Economic ties shrink but continue to anchor the country’s strategic position
The drop has a cause that matters for what comes next. Analysts in Yerevan say Armenia has stopped being a key conduit for large-scale exports of Russian gold and diamonds to world markets. That shift removes a function that made Armenia economically useful to Russia at a moment of sanctions. It also removes a buffer that made the relationship resilient. What remains is dependence without the same degree of mutual convenience.
Moscow is adjusting accordingly. Its officials have begun to warn that Russian companies are becoming “wary of working with Armenia”. The Kremlin can tolerate rhetoric; it has signalled as much, expecting to preserve economic footholds while awaiting clearer signals from Yerevan’s domestic political cycle. It does not need to move quickly when the structure itself constrains Yerevan’s options.
Domestic limits on constitutional change reshape external leverage
That structure sits inside the state. Pashinyan built his case for peace on the argument that Armenia’s pursuit of Karabakh helped trap the country in perpetual conflict and dependence on Russia, and that ending it would unlock growth and security.
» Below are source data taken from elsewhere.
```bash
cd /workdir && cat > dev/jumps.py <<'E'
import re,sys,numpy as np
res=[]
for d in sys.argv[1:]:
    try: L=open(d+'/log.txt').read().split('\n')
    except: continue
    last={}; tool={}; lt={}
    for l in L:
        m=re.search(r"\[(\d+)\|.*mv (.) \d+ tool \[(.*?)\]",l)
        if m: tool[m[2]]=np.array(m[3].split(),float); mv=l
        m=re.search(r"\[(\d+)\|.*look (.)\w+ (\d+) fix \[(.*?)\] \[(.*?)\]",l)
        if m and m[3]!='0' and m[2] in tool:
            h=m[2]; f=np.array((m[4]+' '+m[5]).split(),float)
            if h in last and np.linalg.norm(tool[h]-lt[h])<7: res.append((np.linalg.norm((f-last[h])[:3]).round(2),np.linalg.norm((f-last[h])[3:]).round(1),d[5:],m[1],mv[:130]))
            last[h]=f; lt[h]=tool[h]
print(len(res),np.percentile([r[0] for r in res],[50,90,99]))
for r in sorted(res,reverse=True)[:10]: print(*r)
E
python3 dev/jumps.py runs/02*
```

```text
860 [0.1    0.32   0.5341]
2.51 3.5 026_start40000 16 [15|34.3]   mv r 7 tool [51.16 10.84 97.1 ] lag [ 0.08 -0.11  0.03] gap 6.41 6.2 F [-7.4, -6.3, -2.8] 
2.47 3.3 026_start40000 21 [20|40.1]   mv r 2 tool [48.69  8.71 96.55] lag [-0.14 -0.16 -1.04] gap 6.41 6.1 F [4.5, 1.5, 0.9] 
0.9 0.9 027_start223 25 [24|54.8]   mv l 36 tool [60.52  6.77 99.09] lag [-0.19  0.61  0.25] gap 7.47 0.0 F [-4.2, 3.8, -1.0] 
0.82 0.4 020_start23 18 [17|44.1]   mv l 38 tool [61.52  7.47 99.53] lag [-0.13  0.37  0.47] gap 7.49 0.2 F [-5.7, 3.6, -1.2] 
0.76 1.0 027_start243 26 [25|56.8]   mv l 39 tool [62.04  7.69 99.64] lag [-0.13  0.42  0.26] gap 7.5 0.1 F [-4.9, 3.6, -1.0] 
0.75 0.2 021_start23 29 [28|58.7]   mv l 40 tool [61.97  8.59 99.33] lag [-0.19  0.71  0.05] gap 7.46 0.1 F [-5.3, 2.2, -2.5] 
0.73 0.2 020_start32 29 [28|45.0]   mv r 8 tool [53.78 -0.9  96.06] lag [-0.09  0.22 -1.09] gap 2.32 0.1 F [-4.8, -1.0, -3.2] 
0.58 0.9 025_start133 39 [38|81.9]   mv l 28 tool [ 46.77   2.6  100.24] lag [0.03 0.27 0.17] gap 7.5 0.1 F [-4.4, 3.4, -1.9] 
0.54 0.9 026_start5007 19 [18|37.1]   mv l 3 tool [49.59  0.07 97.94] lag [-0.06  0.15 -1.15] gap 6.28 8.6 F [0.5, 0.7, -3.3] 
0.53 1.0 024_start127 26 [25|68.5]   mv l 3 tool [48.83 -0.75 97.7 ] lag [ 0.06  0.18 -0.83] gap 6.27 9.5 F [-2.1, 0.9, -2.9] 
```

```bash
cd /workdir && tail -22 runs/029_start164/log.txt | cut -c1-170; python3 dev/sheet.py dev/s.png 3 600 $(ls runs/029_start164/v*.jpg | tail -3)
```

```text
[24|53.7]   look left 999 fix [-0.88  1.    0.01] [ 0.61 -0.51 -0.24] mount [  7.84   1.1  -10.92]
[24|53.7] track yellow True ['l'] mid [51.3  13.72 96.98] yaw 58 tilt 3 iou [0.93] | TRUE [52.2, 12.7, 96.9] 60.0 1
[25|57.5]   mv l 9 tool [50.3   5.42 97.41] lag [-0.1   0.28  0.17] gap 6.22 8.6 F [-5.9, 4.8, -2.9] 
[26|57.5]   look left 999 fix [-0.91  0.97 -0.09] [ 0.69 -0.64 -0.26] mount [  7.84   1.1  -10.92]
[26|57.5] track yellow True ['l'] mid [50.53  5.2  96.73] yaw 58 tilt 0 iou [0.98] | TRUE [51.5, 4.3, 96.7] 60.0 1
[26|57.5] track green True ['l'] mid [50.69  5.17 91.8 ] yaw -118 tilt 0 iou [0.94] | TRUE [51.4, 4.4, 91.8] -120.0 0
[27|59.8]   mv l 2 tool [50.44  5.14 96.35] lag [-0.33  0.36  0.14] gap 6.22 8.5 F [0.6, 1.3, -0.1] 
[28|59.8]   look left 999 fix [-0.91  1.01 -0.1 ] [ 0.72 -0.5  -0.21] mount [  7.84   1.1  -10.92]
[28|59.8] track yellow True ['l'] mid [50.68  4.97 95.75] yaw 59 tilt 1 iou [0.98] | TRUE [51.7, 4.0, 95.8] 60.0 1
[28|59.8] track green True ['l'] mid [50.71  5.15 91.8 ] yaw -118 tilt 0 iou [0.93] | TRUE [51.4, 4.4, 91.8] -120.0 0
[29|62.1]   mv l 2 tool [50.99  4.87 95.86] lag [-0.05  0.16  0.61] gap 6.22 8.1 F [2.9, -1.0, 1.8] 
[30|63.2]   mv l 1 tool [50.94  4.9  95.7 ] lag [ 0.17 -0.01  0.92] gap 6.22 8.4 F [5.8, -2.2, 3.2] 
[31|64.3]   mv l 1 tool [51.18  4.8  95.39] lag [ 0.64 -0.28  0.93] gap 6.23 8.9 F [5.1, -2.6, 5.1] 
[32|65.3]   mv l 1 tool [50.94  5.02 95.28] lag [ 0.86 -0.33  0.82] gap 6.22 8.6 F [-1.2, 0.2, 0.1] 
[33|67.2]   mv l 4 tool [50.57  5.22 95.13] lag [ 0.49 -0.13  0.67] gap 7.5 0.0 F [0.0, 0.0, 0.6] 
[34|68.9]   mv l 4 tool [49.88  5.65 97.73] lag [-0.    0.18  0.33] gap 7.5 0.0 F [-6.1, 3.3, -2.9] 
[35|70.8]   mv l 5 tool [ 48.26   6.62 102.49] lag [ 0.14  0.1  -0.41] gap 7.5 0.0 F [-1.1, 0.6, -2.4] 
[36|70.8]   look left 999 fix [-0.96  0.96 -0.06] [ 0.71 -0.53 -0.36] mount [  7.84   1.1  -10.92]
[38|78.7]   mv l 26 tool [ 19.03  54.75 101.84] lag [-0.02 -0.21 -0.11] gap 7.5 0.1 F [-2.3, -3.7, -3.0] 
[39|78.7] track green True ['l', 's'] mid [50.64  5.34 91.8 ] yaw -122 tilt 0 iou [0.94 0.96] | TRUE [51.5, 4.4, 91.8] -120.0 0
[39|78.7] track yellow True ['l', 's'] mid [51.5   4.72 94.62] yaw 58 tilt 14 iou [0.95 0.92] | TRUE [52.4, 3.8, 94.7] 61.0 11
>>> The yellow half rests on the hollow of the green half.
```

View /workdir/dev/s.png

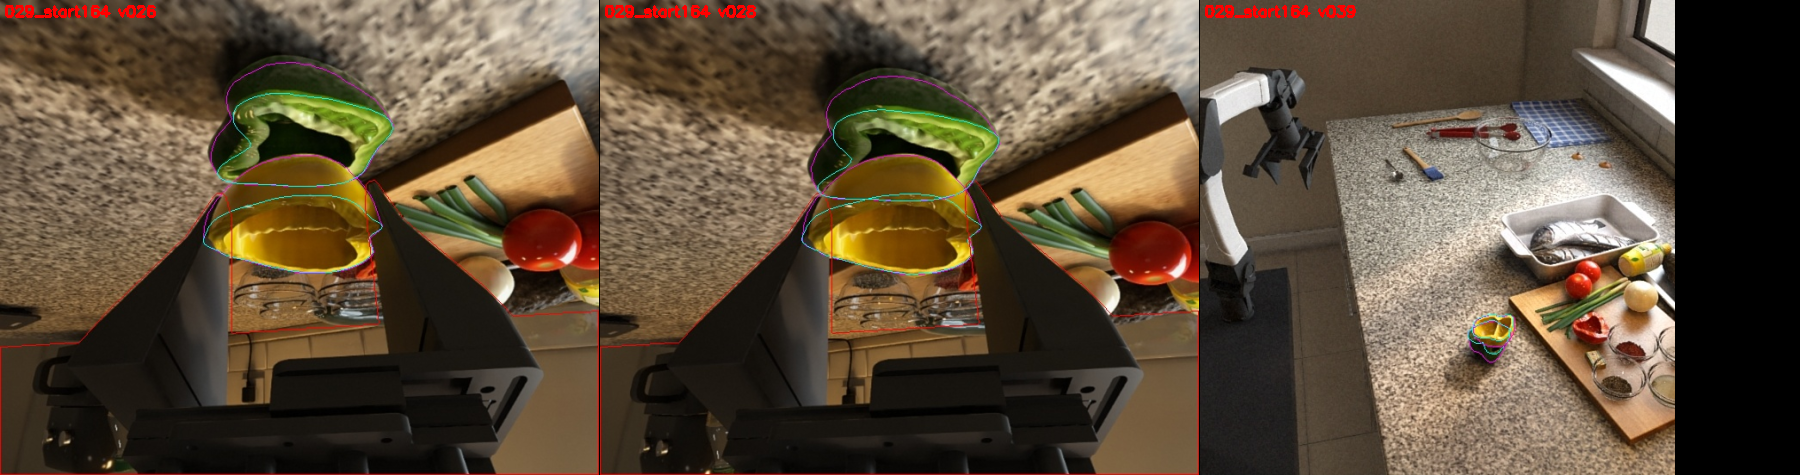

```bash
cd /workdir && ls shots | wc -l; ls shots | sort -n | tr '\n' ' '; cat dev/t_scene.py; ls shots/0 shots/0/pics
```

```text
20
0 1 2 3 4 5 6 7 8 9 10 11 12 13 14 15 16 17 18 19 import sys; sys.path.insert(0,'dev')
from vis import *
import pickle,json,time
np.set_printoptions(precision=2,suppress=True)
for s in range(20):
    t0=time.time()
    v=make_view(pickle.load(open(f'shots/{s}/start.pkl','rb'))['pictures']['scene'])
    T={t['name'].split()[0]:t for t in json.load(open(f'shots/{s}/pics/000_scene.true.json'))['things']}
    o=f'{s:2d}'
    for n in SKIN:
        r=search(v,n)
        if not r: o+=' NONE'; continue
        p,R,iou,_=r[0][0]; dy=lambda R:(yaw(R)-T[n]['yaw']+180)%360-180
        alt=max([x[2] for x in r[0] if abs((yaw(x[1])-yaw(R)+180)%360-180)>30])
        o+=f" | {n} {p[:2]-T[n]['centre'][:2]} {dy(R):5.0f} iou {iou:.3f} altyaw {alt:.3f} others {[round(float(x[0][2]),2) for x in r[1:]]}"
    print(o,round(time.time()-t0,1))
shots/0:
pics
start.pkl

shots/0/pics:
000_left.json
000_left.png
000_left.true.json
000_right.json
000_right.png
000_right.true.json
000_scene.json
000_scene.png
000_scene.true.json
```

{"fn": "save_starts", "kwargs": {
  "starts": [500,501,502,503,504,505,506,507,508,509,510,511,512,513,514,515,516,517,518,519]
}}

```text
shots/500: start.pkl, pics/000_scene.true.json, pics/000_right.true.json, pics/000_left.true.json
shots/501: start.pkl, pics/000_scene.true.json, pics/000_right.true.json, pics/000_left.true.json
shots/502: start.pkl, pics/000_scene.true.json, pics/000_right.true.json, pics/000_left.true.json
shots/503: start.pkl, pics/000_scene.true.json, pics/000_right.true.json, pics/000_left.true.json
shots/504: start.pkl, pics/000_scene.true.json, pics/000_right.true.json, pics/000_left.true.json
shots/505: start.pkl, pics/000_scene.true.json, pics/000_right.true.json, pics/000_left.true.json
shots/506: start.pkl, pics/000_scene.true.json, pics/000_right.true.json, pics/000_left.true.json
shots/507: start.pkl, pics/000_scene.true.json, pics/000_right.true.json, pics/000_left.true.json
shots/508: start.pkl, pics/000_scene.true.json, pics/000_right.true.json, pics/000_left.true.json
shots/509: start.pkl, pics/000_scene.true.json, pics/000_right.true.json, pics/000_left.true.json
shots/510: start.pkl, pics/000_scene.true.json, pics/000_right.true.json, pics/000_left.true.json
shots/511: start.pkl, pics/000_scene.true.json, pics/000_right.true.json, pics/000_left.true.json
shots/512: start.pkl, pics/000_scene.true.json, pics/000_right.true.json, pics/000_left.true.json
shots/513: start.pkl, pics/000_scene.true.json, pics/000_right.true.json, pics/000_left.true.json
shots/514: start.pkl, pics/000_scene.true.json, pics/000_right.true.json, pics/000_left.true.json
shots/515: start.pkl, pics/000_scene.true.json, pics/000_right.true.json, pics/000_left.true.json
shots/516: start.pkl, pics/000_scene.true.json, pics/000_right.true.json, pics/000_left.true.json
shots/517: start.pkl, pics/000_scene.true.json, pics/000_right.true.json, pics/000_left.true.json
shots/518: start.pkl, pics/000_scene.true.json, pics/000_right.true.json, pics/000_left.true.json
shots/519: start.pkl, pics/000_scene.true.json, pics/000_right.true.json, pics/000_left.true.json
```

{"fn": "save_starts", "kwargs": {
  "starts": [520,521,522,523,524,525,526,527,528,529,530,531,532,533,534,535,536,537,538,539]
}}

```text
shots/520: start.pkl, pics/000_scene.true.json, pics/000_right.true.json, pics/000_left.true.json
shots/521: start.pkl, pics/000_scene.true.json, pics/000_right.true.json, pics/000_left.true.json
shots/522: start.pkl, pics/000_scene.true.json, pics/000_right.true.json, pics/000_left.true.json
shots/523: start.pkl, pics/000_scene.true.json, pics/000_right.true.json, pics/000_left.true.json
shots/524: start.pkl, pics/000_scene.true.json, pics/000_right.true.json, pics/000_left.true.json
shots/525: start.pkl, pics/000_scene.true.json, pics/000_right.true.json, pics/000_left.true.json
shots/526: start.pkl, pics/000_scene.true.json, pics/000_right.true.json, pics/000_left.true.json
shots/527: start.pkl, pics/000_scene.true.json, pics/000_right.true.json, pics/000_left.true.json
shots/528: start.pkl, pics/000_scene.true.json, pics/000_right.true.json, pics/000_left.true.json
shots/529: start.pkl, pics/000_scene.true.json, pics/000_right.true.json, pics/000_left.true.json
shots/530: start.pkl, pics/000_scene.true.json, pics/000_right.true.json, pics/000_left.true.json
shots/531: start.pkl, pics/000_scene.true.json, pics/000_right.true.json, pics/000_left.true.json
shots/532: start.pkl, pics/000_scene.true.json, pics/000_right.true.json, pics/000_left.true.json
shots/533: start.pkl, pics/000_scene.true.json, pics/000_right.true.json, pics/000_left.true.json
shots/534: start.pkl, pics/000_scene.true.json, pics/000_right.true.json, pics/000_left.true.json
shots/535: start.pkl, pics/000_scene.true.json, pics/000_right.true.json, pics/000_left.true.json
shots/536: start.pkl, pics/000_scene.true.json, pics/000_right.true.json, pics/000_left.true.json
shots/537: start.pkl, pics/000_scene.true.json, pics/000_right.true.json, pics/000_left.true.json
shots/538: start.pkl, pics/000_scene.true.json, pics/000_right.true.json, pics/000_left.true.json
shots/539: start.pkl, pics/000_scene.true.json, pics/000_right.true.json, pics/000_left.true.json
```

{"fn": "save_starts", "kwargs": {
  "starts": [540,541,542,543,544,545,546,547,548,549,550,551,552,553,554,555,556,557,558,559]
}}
The electorate accepted the premise; “Armenians are tired of war”, as one shopkeeper in Yerevan put it. But the mechanism for ending it runs through a constitution that still carries the language Azerbaijan rejects.
Baku has made the condition explicit. Any final agreement requires removing provisions that imply territorial claims to Nagorno-Karabakh. Pashinyan does not have the supermajority to call the referendum needed to change them. He failed to secure it. The peace he was elected to deliver depends on votes he did not win.
That constraint feeds directly into the balance of power outside Armenia. The imbalance increases exposure to pressure from external actors, including Azerbaijan and Turkey, both of which are already continuing persistent military pressure to extract further concessions even after securing control of Nagorno-Karabakh in 2023. A government that cannot amend its constitution cannot close the conflict on its own terms. Others will try to do it for it.
A divergence between political intent and economic reality becomes the governing condition
The economy does not offer a quick exit. Armenia is likely to maintain deep trade relations with Russia in the near term because of structural economic dependence, even as political distancing continues and economic disengagement remains gradual. The policy that emerges is already visible: a divergence between political pronouncements and economic implementation. Yerevan speaks west and trades east.
That divergence is not a transitional inconvenience. It is the condition under which every actor now operates. Europe offers political backing without replacing Russia’s share of trade. The United States brokers a peace that requires domestic changes Yerevan cannot enact. Moscow retains leverage without needing to escalate. Azerbaijan negotiates against a constitution that has not yet caught up with the battlefield.
The election did not resolve that tension. It fixed it in place. Pashinyan can deepen ties with the west while maintaining membership of the Russia-led Eurasian Economic Union, but he cannot align those tracks into a single direction without votes he does not control. The state he leads is now committed to a course it cannot fully execute.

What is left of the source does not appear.